Повисла пауза. Генерал Белов встал из-за стола и сделал несколько шагов к окну, которое смотрело в самое сердце оранжереи, где со скрупулезной точностью было воссоздано несколько соток Беловежской пущи. Матвей понимал: сейчас Белов зол, очень зол. Но пройдет минута, и он овладеет своими эмоциями.
– Ты в своем уме, Матвей? – сказал Белов не оборачиваясь. – Ты понимаешь, что твоя карьера… что твоей карьере… – Белов запнулся и сложил руки на груди.

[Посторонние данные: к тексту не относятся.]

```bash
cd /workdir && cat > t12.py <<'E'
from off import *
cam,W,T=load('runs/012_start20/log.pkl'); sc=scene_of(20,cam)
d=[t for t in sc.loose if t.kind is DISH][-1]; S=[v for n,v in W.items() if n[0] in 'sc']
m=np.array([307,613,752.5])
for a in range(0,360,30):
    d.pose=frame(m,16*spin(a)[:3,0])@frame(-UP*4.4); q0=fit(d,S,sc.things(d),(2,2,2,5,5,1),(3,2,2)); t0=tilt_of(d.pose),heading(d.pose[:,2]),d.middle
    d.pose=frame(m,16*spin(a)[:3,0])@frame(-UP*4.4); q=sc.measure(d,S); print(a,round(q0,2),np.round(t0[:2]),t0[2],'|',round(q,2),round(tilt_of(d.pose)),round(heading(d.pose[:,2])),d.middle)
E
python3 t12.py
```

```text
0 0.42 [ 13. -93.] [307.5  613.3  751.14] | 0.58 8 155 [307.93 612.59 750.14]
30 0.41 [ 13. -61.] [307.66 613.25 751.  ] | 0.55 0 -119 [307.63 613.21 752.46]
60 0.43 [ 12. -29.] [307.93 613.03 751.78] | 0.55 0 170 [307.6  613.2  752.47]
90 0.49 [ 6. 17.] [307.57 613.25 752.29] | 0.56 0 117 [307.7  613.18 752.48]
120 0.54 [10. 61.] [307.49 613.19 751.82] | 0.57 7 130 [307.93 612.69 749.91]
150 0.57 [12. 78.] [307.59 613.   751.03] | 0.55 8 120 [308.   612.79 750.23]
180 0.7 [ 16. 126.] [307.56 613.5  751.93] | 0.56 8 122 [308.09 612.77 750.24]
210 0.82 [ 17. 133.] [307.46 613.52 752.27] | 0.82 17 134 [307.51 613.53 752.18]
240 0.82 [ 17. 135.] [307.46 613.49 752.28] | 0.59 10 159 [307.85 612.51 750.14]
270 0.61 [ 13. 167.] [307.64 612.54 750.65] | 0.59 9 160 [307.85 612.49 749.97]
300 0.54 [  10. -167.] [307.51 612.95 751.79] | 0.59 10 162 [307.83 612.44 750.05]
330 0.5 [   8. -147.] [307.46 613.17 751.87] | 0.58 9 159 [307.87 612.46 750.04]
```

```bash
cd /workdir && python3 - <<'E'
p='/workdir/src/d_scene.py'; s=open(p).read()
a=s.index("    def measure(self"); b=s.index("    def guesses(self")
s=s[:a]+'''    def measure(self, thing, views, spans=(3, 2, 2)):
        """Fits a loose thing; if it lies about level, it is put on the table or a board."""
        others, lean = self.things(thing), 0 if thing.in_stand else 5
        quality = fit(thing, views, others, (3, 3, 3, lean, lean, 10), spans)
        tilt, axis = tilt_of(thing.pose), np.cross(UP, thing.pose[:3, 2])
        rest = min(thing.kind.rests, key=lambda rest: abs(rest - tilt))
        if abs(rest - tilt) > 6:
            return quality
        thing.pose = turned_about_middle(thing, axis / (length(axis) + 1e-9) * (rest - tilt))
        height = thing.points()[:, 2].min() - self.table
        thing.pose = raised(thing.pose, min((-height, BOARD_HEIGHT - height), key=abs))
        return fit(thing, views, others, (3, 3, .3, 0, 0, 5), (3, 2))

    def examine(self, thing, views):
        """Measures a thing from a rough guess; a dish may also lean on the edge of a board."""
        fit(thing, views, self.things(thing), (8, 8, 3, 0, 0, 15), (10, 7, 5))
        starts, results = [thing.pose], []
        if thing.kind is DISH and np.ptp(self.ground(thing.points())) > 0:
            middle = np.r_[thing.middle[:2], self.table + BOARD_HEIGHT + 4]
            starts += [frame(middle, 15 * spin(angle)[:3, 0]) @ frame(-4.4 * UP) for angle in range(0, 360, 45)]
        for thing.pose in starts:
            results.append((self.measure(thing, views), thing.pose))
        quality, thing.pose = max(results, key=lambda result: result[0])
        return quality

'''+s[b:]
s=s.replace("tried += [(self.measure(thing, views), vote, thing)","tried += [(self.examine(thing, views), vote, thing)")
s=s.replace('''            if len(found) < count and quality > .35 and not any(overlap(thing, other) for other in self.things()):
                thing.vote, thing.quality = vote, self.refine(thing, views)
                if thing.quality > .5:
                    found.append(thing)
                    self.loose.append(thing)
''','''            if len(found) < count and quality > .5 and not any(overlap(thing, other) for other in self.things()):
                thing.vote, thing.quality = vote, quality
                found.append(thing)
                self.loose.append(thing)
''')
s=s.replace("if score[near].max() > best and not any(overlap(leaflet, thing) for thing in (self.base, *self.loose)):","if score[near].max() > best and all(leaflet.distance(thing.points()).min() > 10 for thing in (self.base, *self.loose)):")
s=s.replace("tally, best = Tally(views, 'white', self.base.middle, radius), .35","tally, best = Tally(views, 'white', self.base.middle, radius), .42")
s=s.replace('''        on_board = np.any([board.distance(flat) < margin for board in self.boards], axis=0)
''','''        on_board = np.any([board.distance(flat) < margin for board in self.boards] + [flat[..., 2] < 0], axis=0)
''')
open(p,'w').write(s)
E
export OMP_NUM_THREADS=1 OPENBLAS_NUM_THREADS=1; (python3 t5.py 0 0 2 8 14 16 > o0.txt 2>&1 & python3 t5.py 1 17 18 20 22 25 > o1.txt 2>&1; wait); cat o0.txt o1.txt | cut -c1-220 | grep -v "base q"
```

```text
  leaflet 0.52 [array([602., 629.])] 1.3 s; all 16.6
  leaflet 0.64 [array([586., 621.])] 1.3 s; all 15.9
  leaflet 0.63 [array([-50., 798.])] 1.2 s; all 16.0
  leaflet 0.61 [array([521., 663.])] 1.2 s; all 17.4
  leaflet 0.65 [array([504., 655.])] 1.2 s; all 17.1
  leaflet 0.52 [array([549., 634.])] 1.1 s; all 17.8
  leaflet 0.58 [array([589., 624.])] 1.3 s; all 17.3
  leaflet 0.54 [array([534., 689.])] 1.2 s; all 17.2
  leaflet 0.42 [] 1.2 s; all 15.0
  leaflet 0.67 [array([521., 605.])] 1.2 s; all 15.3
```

– Да плевать мне на карьеру! – равнодушным голосом сказал Матвей. В его глазах блестели непрошеные слезы.
– Но я обещал твоему отцу, что… – Белов, как видно, тоже с трудом подбирал выражения. – Обещал, что смогу предостеречь тебя от ошибок!
– Здесь нет ошибки. Без Анны мне не нужна никакая карьера. И прошу меня простить, если я не оправдал доверия.
– Жду тебя завтра в четырнадцать тридцать. Если ты и завтра подтвердишь свою просьбу – что ж, вольному воля.
Эпизод 16
Черная принцесса
Что такое градус? Один угловой градус?
Это угол, под которым видна одна трехсотшестидесятая часть окружности, если смотреть из ее центра. Градус, в свою очередь, состоит из шестидесяти долей, которые называются угловыми минутами. А угловая минута делится на шестьдесят угловых секунд.
Градус – это много или мало?
Кажется, что мало.
Хотя на самом деле следовало бы спросить: «А в каком случае?»
Например, Солнце при наблюдении с Земли занимает на небесной сфере всего лишь тридцать одну угловую минуту или примерно полградуса. А ведь это грандиозный газовый шар, который в сто десять раз больше Земли по диаметру и который в триста тридцать три тысячи раз тяжелее нашей родной планеты!